Source: U.S. Energy Information Administration, Annual Energy Outlook 2019
EIA’s long-term projections show that most of the electricity generating capacity additions installed in the United States through 2050 will be natural gas combined-cycle and solar photovoltaic (PV). Onshore wind looks to be competitive in only a few regions before the legislated phase-out of the production tax credit (PTC), but it becomes competitive later in the projection period as demand increases and the cost for installing wind turbines continues to decline.
For EIA’s Annual Energy Outlook 2019 (AEO2019), EIA calculates two measures that, when used together, provide an intuitive framework for understanding the capacity expansion decisions modeled for utility-scale power plants—those with a capacity rating of 1 megawatt (MW) or greater.
The levelized cost of electricity (LCOE) represents the cost to build and operate a power plant, converted to a level stream of payments over the plant’s assumed financial lifetime. Installed capital costs include construction costs and financing costs. Operating costs include fuel costs (for power plants that consume fuel) and expected maintenance costs. LCOEs may also include other applicable tax credits or subsidies.
The levelized avoided cost of electricity (LACE) accounts for the differences in the grid services each generating technology is providing (a power plant’s value) to the grid. For example, natural gas combined-cycle plants and coal plants provide dispatchable baseload services to the grid and thus have similar LACE values, even if their LCOE values differ. A generator’s avoided cost provides a proxy for the potential revenues from sales of electricity generated. As with LCOE, these revenues are converted to a level stream of payments over the plant’s assumed financial lifetime.
The ratio of these two measures serves as a value-to-cost ratio. Power plants are considered economically attractive when their projected LACE exceeds their projected LCOE, meaning their value-cost ratio exceeds one.

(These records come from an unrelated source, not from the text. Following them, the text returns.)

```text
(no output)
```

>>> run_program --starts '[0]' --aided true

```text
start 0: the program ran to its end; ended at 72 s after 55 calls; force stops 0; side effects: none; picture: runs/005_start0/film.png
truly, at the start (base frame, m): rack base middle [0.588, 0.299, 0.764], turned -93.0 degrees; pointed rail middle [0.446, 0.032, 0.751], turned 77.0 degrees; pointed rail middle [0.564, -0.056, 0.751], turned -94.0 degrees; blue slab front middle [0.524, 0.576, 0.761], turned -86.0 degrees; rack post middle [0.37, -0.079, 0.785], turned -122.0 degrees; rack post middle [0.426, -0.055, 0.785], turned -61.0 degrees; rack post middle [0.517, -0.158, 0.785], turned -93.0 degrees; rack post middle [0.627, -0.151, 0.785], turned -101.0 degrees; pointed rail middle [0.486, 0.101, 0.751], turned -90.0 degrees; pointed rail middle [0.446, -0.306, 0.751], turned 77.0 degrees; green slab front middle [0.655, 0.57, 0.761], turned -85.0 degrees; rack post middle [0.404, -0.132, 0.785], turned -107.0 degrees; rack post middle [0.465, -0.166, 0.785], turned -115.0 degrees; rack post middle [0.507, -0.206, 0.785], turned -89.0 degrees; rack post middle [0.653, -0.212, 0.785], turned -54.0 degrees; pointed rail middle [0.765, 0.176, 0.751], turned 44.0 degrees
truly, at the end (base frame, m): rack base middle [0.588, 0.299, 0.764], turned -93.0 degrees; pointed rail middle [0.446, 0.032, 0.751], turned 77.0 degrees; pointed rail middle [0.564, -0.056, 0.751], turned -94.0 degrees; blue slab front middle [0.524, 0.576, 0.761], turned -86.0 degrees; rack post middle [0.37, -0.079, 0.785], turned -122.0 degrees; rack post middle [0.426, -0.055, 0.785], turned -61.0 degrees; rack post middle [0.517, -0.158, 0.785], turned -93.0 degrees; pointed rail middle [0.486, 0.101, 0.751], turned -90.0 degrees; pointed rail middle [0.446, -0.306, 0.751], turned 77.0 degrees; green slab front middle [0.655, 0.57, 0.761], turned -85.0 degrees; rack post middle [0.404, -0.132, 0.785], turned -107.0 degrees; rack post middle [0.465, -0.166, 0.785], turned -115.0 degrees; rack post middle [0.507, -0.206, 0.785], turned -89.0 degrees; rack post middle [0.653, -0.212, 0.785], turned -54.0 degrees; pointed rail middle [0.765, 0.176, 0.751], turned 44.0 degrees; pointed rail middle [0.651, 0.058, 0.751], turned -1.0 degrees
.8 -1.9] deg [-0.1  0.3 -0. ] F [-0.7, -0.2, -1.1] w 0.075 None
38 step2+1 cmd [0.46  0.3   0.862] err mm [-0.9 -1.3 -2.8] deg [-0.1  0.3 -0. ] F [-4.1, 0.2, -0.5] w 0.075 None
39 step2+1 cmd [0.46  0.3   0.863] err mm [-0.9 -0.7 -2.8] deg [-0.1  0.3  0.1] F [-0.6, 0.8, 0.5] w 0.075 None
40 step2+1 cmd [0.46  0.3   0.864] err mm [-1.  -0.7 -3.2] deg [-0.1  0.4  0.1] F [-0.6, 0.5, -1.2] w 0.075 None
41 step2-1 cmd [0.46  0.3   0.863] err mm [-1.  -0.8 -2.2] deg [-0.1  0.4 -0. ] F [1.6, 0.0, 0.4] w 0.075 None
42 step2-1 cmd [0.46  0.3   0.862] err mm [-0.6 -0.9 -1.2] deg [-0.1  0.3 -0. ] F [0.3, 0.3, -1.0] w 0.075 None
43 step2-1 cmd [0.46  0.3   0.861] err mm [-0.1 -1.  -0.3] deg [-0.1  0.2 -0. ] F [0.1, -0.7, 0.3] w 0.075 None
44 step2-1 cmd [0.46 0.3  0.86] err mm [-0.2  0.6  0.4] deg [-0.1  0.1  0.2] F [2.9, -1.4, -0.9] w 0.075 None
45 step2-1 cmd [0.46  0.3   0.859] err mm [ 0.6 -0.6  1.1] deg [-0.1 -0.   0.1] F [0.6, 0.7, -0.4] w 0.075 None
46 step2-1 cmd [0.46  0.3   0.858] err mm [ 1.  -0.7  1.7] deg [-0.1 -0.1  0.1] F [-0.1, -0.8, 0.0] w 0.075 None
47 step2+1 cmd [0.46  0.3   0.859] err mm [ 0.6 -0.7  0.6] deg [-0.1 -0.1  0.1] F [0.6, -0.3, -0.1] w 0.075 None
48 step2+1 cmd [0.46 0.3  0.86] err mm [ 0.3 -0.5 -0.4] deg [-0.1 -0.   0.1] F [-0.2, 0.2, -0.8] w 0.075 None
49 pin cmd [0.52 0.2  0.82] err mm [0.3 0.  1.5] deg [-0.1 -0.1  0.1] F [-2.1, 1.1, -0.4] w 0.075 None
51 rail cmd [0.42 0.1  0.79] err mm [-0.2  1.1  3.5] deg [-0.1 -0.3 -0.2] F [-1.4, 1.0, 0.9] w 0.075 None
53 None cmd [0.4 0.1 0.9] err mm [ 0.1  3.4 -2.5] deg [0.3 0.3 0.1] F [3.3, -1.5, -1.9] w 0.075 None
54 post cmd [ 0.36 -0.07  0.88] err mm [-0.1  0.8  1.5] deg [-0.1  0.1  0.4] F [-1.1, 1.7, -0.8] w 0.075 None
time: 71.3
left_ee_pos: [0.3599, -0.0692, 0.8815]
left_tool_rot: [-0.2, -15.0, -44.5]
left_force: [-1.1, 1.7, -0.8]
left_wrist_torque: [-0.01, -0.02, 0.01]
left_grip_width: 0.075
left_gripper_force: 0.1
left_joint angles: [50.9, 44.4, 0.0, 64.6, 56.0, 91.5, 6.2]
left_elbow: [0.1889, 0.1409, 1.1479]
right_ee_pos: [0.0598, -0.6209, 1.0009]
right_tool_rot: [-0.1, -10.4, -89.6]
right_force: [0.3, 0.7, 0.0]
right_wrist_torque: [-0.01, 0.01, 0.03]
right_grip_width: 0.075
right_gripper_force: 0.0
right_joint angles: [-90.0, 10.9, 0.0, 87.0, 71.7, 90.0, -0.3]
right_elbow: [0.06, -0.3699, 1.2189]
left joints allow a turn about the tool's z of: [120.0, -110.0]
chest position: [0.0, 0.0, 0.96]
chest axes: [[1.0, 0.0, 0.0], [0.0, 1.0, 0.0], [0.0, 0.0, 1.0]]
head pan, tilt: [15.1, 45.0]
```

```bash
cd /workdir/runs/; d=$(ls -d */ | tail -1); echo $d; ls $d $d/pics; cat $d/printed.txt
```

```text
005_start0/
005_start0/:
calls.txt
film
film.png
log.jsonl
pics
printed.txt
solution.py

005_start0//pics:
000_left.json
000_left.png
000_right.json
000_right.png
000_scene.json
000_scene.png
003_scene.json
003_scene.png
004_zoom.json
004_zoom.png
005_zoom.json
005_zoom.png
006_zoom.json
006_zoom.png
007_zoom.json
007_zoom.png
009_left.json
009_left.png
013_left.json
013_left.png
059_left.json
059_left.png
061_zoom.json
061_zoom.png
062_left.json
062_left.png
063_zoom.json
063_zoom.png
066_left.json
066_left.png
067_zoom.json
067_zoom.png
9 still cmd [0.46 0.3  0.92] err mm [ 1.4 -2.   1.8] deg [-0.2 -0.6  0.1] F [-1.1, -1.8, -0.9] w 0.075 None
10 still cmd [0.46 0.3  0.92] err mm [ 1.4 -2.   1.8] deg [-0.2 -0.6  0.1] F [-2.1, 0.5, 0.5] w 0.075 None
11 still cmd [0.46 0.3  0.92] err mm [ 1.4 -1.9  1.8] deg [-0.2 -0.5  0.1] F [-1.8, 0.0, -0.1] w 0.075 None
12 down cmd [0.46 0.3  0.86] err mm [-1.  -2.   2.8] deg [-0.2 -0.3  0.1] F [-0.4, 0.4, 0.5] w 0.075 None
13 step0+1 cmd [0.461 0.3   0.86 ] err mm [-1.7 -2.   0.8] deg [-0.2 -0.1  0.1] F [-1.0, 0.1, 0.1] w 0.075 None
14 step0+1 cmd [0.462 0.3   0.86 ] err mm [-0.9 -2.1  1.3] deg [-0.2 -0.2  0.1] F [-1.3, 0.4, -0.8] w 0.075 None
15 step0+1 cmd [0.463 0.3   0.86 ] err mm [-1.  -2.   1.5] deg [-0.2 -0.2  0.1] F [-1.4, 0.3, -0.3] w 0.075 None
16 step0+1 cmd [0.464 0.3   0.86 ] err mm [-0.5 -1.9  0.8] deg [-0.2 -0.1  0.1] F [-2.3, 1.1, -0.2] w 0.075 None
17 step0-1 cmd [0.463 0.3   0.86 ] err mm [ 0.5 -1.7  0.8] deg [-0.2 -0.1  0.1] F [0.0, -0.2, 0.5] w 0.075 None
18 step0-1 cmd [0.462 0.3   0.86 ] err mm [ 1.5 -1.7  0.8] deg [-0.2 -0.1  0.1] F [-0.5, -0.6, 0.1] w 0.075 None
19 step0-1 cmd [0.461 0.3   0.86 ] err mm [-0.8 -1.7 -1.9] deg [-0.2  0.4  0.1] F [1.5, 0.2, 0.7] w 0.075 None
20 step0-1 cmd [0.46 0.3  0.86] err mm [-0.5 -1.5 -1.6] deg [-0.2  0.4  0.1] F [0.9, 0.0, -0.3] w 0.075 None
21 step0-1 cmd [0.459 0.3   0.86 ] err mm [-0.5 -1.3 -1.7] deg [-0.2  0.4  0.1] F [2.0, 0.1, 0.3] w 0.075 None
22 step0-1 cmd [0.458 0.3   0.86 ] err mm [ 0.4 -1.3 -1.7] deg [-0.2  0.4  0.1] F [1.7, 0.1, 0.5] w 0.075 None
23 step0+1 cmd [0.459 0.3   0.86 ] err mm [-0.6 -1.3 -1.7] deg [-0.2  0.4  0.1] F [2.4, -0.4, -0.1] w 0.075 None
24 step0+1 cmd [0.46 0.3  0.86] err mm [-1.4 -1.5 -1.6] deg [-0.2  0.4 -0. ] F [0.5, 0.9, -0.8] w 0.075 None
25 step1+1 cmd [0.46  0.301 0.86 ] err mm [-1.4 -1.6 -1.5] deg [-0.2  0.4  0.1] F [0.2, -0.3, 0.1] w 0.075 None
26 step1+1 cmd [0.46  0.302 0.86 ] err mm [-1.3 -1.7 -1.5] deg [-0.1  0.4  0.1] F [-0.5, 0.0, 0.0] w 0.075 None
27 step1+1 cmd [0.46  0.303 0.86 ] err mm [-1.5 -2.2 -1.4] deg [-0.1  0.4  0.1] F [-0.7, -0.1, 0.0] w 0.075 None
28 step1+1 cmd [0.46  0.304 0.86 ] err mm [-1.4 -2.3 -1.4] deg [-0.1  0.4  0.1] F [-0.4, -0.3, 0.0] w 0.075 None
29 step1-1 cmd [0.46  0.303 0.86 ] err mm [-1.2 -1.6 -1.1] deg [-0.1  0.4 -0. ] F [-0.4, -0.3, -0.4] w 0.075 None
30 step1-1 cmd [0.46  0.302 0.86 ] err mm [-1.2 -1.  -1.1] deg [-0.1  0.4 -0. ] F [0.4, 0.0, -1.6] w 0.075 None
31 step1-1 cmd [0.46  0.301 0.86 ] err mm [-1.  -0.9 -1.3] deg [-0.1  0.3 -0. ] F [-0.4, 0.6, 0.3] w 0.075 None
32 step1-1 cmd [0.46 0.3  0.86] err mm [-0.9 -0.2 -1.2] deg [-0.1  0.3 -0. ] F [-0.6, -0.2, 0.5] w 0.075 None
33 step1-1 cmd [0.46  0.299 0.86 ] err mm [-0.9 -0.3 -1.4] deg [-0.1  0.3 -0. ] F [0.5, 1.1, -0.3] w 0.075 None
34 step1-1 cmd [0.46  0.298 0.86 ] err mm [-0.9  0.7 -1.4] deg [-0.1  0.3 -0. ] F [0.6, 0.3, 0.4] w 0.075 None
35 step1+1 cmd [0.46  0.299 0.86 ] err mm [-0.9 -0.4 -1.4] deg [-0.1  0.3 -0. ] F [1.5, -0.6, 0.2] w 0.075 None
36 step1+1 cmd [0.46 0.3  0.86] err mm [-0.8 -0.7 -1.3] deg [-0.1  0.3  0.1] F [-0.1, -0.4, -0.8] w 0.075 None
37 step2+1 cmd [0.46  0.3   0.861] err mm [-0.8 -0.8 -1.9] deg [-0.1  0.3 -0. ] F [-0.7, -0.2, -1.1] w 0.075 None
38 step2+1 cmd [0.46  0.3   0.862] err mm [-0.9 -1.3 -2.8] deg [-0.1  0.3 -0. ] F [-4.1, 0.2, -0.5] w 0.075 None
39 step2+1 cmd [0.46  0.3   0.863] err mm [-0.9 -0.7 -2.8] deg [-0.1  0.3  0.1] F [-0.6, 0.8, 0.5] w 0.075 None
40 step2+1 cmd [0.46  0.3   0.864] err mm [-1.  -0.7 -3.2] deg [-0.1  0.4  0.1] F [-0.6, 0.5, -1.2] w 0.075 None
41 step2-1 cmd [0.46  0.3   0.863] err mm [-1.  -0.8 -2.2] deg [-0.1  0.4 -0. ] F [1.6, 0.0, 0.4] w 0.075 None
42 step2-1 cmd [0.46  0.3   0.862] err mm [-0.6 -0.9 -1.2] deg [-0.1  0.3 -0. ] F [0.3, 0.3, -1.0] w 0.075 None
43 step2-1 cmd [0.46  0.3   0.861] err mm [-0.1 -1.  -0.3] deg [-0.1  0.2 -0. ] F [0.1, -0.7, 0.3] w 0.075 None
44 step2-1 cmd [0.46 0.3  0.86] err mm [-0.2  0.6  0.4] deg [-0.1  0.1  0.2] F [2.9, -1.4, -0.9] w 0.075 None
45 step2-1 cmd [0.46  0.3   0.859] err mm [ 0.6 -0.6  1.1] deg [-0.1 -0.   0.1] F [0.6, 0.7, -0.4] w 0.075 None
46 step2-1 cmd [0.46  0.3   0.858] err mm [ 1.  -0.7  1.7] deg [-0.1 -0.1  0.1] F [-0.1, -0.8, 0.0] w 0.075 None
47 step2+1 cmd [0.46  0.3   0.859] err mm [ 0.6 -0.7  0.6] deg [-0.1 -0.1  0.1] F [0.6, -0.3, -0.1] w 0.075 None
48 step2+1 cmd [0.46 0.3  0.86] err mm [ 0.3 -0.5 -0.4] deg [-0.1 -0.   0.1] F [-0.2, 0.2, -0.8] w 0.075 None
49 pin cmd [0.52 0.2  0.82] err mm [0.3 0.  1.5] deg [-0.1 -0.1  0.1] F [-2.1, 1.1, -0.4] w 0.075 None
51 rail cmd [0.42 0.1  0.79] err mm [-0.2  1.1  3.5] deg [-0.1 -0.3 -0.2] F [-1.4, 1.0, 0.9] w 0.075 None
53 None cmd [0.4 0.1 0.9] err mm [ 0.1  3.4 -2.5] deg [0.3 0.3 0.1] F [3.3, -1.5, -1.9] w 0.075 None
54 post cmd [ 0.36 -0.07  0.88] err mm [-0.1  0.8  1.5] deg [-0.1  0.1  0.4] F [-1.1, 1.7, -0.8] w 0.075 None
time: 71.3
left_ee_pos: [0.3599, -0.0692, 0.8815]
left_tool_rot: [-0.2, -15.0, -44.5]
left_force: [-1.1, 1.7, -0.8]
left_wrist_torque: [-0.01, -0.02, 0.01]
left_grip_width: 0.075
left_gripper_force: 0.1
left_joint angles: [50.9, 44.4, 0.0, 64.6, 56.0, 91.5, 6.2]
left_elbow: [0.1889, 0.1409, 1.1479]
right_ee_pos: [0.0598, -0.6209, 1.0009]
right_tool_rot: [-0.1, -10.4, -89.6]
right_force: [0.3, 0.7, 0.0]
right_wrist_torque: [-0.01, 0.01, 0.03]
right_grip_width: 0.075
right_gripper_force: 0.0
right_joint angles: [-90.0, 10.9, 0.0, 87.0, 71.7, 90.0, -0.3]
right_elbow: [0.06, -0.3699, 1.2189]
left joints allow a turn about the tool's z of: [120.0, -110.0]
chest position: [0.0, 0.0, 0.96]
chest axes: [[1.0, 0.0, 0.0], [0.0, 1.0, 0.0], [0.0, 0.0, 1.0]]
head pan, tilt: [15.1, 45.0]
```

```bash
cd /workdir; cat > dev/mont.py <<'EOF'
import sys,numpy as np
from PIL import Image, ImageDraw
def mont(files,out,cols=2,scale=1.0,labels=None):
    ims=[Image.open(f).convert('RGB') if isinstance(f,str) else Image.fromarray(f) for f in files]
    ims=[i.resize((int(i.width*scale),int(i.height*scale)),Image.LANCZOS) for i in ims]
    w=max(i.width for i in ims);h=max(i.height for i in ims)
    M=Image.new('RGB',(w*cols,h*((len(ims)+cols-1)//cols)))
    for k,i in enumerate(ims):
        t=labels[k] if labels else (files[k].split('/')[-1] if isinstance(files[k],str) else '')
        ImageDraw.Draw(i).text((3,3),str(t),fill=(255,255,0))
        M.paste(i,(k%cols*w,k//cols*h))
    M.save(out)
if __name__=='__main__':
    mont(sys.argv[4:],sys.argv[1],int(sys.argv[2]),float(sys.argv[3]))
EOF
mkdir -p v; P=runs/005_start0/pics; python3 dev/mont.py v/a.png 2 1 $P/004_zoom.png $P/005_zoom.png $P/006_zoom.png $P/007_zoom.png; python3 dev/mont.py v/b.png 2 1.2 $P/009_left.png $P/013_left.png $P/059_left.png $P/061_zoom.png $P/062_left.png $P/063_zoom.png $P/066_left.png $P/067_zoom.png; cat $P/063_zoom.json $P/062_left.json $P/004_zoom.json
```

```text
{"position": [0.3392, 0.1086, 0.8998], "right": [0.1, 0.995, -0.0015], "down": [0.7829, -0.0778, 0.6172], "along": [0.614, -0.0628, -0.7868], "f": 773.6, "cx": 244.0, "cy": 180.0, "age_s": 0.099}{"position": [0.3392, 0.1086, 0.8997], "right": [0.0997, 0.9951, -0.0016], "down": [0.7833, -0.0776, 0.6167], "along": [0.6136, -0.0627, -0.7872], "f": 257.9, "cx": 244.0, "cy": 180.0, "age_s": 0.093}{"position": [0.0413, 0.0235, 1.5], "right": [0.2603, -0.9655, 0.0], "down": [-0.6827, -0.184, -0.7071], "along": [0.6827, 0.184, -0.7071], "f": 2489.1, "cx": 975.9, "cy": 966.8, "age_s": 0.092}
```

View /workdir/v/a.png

The relative costs and values of several technology options are calculated for each of the 22 electricity regions in the modeling system used to inform EIA’s Annual Energy Outlook. Calculations start in 2021 because that is the first feasible year that all three technologies are available to come online in the model, given the assumed construction lead-time and licensing requirements.
Source: U.S. Energy Information Administration, Annual Energy Outlook 2019 and Levelized Cost and Levelized Avoided Cost of New Generation Resources in the Annual Energy Outlook 2019
Because both LCOE and LACE are levelized over the lifetime of the plant, these values change over time. Natural gas combined-cycle units’ LCOEs increases gradually as natural gas prices rise. Utility-scale solar photovoltaic (PV) and onshore wind’s LCOEs initially increase as a result of the loss of the tax credits but then decrease because of the continued decline in installed costs. Wind’s LCOE may also increase as the best wind resource sites are built out and new projects must be installed in areas that have either lower wind resources or less ease of access.
Natural gas combined-cycle units are considered, on average, the marginal source of electricity generation through 2050, meaning the cost of electricity generation from this technology is most often the basis of comparison for new power plants. As natural gas prices increase, the marginal source becomes more expensive to operate, and the value to the grid of avoiding this cost by building new capacity increases, as seen in the general upward trend in LACE for natural gas combined-cycle and onshore wind.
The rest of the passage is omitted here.